Europe is one of the world's largest agricultural producers and exporters. France alone is one of the top grain exporters globally. The EU exports massive quantities of wheat, barley, dairy, and processed food to North Africa, the Middle East, and Sub-Saharan Africa. Countries like Egypt, Algeria, and Nigeria are heavily dependent on European grain imports. An AMOC collapse would devastate growing seasons, slash yields, and potentially make large parts of Northern Europe unsuitable for current agriculture.

And it's not just food. Europe is a major producer and exporter of fertilizers. If European industrial and agricultural output collapses, the ripple effects hit global food supply chains hard.
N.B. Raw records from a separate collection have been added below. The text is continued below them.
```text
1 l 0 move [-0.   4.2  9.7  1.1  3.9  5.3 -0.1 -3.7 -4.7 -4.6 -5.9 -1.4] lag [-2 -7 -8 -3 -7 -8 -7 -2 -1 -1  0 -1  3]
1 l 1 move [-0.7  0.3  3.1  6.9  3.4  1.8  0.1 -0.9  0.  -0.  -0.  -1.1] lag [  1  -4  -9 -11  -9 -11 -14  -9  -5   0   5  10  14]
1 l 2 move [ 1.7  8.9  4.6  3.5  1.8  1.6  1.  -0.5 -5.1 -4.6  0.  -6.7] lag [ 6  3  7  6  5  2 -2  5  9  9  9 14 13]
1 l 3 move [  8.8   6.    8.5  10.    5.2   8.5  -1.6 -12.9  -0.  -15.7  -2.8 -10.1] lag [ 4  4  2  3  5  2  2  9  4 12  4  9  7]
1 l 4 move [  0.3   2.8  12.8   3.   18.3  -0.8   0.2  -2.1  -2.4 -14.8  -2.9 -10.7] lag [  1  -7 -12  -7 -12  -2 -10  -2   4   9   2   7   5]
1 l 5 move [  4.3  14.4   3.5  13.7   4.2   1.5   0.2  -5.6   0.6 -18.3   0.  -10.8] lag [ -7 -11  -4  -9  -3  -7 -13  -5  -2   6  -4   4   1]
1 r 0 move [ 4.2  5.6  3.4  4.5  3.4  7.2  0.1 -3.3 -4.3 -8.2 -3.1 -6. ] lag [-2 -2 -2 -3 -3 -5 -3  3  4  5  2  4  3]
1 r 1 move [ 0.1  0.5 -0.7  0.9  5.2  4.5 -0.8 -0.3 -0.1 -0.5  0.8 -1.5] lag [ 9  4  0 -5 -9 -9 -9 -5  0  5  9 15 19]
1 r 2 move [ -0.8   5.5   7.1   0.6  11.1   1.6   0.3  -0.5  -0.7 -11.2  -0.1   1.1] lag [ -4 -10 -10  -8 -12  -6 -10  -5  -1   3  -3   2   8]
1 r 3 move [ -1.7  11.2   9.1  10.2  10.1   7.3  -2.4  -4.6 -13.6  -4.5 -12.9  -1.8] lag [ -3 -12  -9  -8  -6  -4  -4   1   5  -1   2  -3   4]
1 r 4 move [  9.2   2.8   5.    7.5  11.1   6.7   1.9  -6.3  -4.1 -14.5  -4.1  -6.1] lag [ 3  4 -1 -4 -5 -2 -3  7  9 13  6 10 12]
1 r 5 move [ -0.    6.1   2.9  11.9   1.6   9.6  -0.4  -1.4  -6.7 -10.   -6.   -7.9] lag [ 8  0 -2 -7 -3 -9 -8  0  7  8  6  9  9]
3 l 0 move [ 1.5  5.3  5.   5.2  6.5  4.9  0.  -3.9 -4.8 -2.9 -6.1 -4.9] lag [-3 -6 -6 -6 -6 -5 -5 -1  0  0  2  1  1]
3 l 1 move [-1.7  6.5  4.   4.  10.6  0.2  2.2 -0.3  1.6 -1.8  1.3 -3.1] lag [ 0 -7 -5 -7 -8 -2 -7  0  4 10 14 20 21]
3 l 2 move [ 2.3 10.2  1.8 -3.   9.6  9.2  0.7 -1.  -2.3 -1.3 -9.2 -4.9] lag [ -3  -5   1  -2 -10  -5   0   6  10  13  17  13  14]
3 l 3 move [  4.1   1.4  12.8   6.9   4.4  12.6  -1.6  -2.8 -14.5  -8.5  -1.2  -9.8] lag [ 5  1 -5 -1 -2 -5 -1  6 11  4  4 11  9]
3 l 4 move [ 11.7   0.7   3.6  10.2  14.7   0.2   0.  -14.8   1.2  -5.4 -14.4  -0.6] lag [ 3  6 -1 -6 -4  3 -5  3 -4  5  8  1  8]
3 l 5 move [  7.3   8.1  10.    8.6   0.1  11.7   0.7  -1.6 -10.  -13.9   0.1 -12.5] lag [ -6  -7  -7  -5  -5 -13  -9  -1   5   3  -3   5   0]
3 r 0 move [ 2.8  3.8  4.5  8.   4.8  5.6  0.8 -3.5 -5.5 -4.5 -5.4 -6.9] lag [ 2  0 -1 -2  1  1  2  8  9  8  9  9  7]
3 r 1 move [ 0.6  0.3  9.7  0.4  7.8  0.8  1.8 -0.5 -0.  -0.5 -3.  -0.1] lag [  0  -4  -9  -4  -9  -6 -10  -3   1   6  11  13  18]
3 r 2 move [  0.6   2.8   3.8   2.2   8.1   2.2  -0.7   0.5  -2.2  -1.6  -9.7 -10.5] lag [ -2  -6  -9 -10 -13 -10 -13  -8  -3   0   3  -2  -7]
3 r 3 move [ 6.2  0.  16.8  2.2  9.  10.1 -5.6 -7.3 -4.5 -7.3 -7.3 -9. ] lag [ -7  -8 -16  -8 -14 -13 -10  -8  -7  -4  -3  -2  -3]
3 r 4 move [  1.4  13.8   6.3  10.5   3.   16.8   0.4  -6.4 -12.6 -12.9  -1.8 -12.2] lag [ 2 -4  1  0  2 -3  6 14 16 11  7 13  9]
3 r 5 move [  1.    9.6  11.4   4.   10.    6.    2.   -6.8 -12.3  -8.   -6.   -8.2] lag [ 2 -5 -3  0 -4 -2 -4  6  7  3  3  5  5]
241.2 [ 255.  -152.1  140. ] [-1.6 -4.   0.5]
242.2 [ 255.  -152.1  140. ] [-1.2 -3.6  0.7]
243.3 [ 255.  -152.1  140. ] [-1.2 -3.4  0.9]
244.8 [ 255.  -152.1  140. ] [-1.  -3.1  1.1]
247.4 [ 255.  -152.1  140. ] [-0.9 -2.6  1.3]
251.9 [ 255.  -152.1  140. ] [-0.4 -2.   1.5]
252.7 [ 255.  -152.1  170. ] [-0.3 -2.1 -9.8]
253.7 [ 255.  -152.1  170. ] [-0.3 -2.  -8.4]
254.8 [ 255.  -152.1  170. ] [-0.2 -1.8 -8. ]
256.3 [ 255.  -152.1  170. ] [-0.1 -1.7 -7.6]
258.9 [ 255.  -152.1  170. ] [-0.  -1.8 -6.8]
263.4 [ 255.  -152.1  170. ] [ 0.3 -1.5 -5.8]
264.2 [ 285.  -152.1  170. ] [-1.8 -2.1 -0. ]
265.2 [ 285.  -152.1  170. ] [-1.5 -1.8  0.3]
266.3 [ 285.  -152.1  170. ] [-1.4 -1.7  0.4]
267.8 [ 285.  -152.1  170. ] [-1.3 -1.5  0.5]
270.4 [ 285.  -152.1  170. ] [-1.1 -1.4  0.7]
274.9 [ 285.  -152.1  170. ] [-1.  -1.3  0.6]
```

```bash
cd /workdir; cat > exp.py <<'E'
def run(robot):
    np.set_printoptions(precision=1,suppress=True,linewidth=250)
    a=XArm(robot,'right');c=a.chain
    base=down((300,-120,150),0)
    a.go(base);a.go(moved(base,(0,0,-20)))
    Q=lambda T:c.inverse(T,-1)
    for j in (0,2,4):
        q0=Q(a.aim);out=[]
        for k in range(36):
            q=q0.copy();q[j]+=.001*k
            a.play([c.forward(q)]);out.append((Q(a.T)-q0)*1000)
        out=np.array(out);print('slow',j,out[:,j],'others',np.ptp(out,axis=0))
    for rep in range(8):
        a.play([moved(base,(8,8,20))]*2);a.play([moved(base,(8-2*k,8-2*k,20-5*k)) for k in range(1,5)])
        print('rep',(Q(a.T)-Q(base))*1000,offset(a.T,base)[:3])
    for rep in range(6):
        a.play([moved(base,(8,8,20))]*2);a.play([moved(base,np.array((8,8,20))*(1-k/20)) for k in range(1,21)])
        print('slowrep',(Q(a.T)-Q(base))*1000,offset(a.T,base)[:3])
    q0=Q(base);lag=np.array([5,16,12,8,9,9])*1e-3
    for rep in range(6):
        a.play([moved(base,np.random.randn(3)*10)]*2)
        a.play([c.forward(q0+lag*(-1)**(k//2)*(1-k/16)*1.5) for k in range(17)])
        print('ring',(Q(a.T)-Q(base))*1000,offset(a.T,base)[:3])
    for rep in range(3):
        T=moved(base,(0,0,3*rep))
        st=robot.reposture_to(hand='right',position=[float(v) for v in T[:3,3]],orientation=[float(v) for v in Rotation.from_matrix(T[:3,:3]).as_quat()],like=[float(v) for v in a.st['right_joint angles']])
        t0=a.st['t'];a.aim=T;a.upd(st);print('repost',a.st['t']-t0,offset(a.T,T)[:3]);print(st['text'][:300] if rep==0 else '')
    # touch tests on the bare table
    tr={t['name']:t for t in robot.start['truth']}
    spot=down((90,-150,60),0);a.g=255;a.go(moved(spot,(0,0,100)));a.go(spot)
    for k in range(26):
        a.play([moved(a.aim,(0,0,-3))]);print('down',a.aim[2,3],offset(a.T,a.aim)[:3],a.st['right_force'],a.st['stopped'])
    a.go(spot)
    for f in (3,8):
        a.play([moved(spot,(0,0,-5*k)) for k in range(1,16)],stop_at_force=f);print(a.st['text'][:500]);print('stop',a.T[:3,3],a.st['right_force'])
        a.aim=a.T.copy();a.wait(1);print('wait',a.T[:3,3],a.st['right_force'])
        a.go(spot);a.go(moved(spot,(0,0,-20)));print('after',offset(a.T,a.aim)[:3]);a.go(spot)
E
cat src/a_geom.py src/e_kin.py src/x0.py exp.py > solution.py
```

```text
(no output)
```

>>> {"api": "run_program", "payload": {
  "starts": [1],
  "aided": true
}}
Countries that depend on those imports will face famine.

Then there's the knock-on, hundreds of millions of people in food-insecure regions losing a key supply source, simultaneous disruption to Atlantic weather patterns affecting rainfall in West Africa and the Amazon, potential shifts in monsoon systems affecting South and East Asia. It's a cascading global food security crisis.

> lots of time to adjust

This assumes a gradual slowdown, but paleoclimate evidence suggests AMOC transitions can happen within a decade or even less. The idea that we'd just smoothly adapt to one of the most dramatic climate shifts in human civilization is not supported by what we know about how these systems behave.

SupremumLimit|22 days ago

The ignorance of this comment is breathtaking. How are the crops going to grow if the temperature drops by 15 degrees Celsius? What marine and terrestrial ecosystems can survive a sudden catastrophic change like that? What’s going to happen to the weather patterns after this planet-scale shift? How do you “adjust” to the collapse of your food supply and entire ecosystems?

__d|21 days ago

Yes. And totally no.

Some humans will very likely survive. Millions, possibly hundreds of millions, will die.

Life as it has been known for hundreds of years will change dramatically.

An unwillingness or inability to conceive of this possible future as anything more than “it’ll be colder, but fine” would make it vastly worse for many people.

PinkMilkshake|22 days ago

> humans cope pretty well over a wide variety of temperatures.

That's not the problem, though. The problem is almost nothing else can. Livestock, staple crops, pollinating insects, etc.